Moving over rock and finding that rock warriors way inside must be the ultimate goal for every climber. Being free from fears, pride, expectations and demands and only climb intuitively.. Well, if it only was as easy as saying so!! I have a annoying tendency to get really hung up on details when I climb rope, never as much when I do bouldering for some reason. One theory is that I believe that it is held in higher esteem to climb well on rope, as if making that perfect ascent in good style would give me a raise or maybe even develop me as a person right there in the gym. We all know that is not really how the world works.. It is harder than that to be complete and peaceful.
A couple of years back I did ashtanga yoga 4-5 days a week, not necessarily to become more flexible but in search of a greater peace of mind. To burn through the obstacles of my psychology and reach a state of acceptance, and it worked well. I felt better and more relaxed than ever, working my way through old pains and regrets towards a more smooth rhythm in my life. And then I stopped.. I never really figured out why because it was something I sort of promised myself I would keep doing. I had a very unique teacher and did my practice in a traditional manner which is hard to find these days in a community where everything is about making money on expensive courses and fancy #yogagyms”. My shala (or room where you perform the practice) was smelly, rugged, basement like and full of love!

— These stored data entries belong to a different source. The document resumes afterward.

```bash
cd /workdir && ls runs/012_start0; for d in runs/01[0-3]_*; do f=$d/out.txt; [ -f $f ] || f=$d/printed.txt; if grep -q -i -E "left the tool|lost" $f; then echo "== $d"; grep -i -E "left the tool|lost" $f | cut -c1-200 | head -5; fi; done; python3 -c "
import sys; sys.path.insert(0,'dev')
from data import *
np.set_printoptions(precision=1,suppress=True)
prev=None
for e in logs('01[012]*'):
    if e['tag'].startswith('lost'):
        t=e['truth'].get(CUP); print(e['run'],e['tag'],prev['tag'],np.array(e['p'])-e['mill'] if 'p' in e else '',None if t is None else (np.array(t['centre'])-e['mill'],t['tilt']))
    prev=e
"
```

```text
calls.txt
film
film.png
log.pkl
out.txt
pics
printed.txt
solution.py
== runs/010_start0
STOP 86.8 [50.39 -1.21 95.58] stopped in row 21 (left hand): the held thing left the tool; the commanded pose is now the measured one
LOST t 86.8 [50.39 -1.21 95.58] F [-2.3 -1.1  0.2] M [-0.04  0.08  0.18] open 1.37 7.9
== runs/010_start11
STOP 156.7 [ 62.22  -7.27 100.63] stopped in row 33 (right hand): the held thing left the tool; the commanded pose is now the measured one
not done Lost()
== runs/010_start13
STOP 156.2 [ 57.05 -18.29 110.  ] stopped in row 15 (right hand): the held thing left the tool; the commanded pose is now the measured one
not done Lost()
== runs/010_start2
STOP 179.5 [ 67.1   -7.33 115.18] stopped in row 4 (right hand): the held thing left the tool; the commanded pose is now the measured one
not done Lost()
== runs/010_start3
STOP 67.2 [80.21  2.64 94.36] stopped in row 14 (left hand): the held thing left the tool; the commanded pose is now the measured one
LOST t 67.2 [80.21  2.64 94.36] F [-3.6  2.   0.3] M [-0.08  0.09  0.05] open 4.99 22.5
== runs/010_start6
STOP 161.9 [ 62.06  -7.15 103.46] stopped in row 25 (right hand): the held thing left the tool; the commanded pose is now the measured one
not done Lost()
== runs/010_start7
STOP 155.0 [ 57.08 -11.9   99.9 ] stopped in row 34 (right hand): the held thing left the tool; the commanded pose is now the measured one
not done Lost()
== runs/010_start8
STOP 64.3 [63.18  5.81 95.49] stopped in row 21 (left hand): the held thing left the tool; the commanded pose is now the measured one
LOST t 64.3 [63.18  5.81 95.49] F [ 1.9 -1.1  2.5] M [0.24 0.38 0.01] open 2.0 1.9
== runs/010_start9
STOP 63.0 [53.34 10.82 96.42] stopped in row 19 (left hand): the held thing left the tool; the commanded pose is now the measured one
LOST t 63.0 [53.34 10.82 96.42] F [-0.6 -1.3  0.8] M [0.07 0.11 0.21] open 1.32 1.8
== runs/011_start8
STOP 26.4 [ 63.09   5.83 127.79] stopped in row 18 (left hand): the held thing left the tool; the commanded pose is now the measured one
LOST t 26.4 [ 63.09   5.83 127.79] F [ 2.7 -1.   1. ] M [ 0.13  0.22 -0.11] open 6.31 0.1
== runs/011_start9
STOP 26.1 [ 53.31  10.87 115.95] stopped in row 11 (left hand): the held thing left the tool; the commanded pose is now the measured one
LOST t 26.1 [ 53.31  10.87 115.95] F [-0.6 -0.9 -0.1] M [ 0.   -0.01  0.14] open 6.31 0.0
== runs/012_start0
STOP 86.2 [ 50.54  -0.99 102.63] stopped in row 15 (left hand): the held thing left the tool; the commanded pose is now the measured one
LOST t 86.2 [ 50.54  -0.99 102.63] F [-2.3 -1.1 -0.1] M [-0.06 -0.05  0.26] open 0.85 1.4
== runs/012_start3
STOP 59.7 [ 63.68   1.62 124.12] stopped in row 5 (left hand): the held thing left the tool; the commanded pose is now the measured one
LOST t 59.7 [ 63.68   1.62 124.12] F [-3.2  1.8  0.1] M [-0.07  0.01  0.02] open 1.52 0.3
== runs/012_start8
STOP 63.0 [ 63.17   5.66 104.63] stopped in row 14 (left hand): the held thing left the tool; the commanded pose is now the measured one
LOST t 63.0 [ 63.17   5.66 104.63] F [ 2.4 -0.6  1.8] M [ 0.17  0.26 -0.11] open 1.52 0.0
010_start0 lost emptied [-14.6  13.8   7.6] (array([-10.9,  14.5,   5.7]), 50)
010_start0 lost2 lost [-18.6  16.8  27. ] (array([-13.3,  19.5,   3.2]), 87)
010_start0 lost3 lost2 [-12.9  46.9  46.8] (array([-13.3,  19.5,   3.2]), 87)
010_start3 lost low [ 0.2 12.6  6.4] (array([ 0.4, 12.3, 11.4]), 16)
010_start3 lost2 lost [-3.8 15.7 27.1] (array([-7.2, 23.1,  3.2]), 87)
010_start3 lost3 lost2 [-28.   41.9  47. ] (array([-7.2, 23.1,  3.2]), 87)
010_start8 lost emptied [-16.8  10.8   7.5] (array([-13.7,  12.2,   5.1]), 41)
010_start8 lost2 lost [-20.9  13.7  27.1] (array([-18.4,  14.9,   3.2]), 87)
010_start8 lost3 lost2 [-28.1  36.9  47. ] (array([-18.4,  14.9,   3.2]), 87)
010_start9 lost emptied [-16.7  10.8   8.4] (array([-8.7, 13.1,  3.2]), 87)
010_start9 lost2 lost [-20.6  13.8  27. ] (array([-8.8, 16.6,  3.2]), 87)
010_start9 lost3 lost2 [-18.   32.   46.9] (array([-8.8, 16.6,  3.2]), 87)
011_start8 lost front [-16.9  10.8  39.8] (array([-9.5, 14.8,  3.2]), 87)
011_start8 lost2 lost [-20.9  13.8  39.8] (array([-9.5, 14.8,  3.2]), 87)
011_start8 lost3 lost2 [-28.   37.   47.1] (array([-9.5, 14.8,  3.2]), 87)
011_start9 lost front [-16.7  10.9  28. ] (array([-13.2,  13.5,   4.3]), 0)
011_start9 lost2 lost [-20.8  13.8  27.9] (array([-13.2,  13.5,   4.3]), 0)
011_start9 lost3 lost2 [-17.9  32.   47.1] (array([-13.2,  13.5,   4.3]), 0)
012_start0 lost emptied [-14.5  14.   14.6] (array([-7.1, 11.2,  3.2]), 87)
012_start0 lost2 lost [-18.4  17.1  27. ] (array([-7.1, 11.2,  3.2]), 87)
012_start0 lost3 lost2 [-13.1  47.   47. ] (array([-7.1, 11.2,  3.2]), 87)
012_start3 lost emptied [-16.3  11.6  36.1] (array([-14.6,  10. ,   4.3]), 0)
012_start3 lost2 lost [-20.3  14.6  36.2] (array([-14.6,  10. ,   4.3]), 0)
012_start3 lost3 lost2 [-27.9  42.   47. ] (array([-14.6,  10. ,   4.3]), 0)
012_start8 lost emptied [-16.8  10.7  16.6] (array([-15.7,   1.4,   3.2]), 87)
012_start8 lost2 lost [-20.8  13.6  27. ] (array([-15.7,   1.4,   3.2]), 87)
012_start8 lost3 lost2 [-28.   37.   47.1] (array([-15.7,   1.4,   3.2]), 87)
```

I absolutely fell in love with it and the people who met me there day in and day out. I miss it and can only hope to find the time again in the future..
Now when I do some stretching after climbing or lifting I tend to feel stiff, short of breath and uncomfortable. And I don’t do any of the soothing breathing that is a foundation in yoga. I have become stronger but also tighter and more bulky, something my yoga teacher would try hard to get me away from. But still I find the doorway to that peace of mind I once got closer to through my practice two years back, just by stretching and stopping for a couple of minutes. It’s maybe easier than I think, to return to the shala? At least I know I would be welcome back and my body would welcome it back.